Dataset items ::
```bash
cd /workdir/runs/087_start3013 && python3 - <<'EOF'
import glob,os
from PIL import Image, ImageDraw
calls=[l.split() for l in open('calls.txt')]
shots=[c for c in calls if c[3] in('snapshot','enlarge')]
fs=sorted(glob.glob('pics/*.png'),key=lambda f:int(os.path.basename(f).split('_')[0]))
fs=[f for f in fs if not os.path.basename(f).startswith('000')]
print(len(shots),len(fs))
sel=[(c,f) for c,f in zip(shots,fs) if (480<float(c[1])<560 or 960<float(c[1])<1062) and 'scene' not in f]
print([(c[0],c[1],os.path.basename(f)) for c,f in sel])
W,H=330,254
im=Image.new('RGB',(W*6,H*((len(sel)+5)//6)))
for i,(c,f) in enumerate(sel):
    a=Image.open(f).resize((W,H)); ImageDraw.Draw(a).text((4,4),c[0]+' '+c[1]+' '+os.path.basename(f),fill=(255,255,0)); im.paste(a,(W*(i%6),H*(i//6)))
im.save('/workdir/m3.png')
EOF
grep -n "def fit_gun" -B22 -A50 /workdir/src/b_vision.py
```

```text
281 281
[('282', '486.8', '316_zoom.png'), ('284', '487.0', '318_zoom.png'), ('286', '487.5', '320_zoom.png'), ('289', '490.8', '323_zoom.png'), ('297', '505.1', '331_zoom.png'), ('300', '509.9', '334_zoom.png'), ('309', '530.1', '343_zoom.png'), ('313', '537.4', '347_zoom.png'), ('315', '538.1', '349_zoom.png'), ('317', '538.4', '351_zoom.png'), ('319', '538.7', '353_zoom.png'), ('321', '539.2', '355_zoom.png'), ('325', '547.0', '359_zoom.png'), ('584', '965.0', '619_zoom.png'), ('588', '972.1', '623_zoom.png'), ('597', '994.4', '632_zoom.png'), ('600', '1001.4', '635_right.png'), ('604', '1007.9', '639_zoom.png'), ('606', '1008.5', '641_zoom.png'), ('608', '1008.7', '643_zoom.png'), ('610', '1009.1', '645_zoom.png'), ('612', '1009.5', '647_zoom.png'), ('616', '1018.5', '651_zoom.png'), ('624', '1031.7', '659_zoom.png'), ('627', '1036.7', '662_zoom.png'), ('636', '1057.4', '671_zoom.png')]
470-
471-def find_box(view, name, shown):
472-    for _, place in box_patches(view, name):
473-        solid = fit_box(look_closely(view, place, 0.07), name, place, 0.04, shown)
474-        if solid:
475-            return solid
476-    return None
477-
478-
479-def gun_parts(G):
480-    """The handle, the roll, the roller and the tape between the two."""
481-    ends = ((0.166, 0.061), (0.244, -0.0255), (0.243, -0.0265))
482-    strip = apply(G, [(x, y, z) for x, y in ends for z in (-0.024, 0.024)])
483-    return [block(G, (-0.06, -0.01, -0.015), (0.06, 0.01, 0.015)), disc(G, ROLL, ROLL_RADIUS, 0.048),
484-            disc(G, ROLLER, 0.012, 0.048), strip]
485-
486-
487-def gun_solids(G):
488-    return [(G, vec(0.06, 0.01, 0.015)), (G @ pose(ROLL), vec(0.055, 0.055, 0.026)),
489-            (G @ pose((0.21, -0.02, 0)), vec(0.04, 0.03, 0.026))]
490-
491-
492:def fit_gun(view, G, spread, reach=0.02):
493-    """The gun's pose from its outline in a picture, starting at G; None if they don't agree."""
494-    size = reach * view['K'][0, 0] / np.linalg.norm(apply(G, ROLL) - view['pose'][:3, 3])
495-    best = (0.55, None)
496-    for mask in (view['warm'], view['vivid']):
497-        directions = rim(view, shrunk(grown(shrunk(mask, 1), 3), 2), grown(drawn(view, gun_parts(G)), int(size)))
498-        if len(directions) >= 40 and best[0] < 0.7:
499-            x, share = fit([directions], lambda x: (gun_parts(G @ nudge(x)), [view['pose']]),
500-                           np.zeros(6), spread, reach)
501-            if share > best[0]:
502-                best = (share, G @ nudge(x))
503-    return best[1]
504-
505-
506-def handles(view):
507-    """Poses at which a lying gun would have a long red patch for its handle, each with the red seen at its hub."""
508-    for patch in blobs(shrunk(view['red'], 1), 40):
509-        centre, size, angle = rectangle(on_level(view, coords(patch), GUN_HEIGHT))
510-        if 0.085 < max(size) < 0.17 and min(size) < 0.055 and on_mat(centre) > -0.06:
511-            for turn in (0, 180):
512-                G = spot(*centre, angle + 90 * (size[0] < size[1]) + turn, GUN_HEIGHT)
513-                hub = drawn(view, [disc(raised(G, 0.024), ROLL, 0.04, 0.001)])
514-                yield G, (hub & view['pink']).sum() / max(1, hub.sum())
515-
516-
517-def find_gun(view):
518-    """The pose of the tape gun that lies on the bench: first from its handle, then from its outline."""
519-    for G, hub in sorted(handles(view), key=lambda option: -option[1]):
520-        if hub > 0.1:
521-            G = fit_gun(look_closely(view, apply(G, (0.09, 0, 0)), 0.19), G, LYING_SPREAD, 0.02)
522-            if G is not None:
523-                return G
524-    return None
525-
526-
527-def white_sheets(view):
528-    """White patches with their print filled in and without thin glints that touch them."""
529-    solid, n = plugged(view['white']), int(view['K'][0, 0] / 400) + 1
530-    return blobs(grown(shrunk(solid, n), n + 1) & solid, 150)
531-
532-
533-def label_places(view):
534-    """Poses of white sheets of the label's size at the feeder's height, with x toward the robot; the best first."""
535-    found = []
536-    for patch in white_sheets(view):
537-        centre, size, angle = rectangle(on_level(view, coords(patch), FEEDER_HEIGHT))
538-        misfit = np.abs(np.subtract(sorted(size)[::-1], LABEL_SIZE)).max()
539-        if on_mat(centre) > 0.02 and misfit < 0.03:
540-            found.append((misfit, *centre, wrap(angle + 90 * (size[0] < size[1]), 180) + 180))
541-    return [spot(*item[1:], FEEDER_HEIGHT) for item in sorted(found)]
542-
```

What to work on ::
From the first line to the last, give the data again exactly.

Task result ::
```bash
cd /workdir/runs/087_start3013 && python3 - <<'EOF'
import glob,os
from PIL import Image, ImageDraw
calls=[l.split() for l in open('calls.txt')]
shots=[c for c in calls if c[3] in('snapshot','enlarge')]
fs=sorted(glob.glob('pics/*.png'),key=lambda f:int(os.path.basename(f).split('_')[0]))
fs=[f for f in fs if not os.path.basename(f).startswith('000')]
print(len(shots),len(fs))
sel=[(c,f) for c,f in zip(shots,fs) if (480<float(c[1])<560 or 960<float(c[1])<1062) and 'scene' not in f]
print([(c[0],c[1],os.path.basename(f)) for c,f in sel])
W,H=330,254
im=Image.new('RGB',(W*6,H*((len(sel)+5)//6)))
for i,(c,f) in enumerate(sel):
    a=Image.open(f).resize((W,H)); ImageDraw.Draw(a).text((4,4),c[0]+' '+c[1]+' '+os.path.basename(f),fill=(255,255,0)); im.paste(a,(W*(i%6),H*(i//6)))
im.save('/workdir/m3.png')
EOF
grep -n "def fit_gun" -B22 -A50 /workdir/src/b_vision.py
```

```text
281 281
[('282', '486.8', '316_zoom.png'), ('284', '487.0', '318_zoom.png'), ('286', '487.5', '320_zoom.png'), ('289', '490.8', '323_zoom.png'), ('297', '505.1', '331_zoom.png'), ('300', '509.9', '334_zoom.png'), ('309', '530.1', '343_zoom.png'), ('313', '537.4', '347_zoom.png'), ('315', '538.1', '349_zoom.png'), ('317', '538.4', '351_zoom.png'), ('319', '538.7', '353_zoom.png'), ('321', '539.2', '355_zoom.png'), ('325', '547.0', '359_zoom.png'), ('584', '965.0', '619_zoom.png'), ('588', '972.1', '623_zoom.png'), ('597', '994.4', '632_zoom.png'), ('600', '1001.4', '635_right.png'), ('604', '1007.9', '639_zoom.png'), ('606', '1008.5', '641_zoom.png'), ('608', '1008.7', '643_zoom.png'), ('610', '1009.1', '645_zoom.png'), ('612', '1009.5', '647_zoom.png'), ('616', '1018.5', '651_zoom.png'), ('624', '1031.7', '659_zoom.png'), ('627', '1036.7', '662_zoom.png'), ('636', '1057.4', '671_zoom.png')]
470-
471-def find_box(view, name, shown):
472-    for _, place in box_patches(view, name):
473-        solid = fit_box(look_closely(view, place, 0.07), name, place, 0.04, shown)
474-        if solid:
475-            return solid
476-    return None
477-
478-
479-def gun_parts(G):
480-    """The handle, the roll, the roller and the tape between the two."""
481-    ends = ((0.166, 0.061), (0.244, -0.0255), (0.243, -0.0265))
482-    strip = apply(G, [(x, y, z) for x, y in ends for z in (-0.024, 0.024)])
483-    return [block(G, (-0.06, -0.01, -0.015), (0.06, 0.01, 0.015)), disc(G, ROLL, ROLL_RADIUS, 0.048),
484-            disc(G, ROLLER, 0.012, 0.048), strip]
485-
486-
487-def gun_solids(G):
488-    return [(G, vec(0.06, 0.01, 0.015)), (G @ pose(ROLL), vec(0.055, 0.055, 0.026)),
489-            (G @ pose((0.21, -0.02, 0)), vec(0.04, 0.03, 0.026))]
490-
491-
492:def fit_gun(view, G, spread, reach=0.02):
493-    """The gun's pose from its outline in a picture, starting at G; None if they don't agree."""
494-    size = reach * view['K'][0, 0] / np.linalg.norm(apply(G, ROLL) - view['pose'][:3, 3])
495-    best = (0.55, None)
496-    for mask in (view['warm'], view['vivid']):
497-        directions = rim(view, shrunk(grown(shrunk(mask, 1), 3), 2), grown(drawn(view, gun_parts(G)), int(size)))
498-        if len(directions) >= 40 and best[0] < 0.7:
499-            x, share = fit([directions], lambda x: (gun_parts(G @ nudge(x)), [view['pose']]),
500-                           np.zeros(6), spread, reach)
501-            if share > best[0]:
502-                best = (share, G @ nudge(x))
503-    return best[1]
504-
505-
506-def handles(view):
507-    """Poses at which a lying gun would have a long red patch for its handle, each with the red seen at its hub."""
508-    for patch in blobs(shrunk(view['red'], 1), 40):
509-        centre, size, angle = rectangle(on_level(view, coords(patch), GUN_HEIGHT))
510-        if 0.085 < max(size) < 0.17 and min(size) < 0.055 and on_mat(centre) > -0.06:
511-            for turn in (0, 180):
512-                G = spot(*centre, angle + 90 * (size[0] < size[1]) + turn, GUN_HEIGHT)
513-                hub = drawn(view, [disc(raised(G, 0.024), ROLL, 0.04, 0.001)])
514-                yield G, (hub & view['pink']).sum() / max(1, hub.sum())
515-
516-
517-def find_gun(view):
518-    """The pose of the tape gun that lies on the bench: first from its handle, then from its outline."""
519-    for G, hub in sorted(handles(view), key=lambda option: -option[1]):
520-        if hub > 0.1:
521-            G = fit_gun(look_closely(view, apply(G, (0.09, 0, 0)), 0.19), G, LYING_SPREAD, 0.02)
522-            if G is not None:
523-                return G
524-    return None
525-
526-
527-def white_sheets(view):
528-    """White patches with their print filled in and without thin glints that touch them."""
529-    solid, n = plugged(view['white']), int(view['K'][0, 0] / 400) + 1
530-    return blobs(grown(shrunk(solid, n), n + 1) & solid, 150)
531-
532-
533-def label_places(view):
534-    """Poses of white sheets of the label's size at the feeder's height, with x toward the robot; the best first."""
535-    found = []
536-    for patch in white_sheets(view):
537-        centre, size, angle = rectangle(on_level(view, coords(patch), FEEDER_HEIGHT))
538-        misfit = np.abs(np.subtract(sorted(size)[::-1], LABEL_SIZE)).max()
539-        if on_mat(centre) > 0.02 and misfit < 0.03:
540-            found.append((misfit, *centre, wrap(angle + 90 * (size[0] < size[1]), 180) + 180))
541-    return [spot(*item[1:], FEEDER_HEIGHT) for item in sorted(found)]
542-
```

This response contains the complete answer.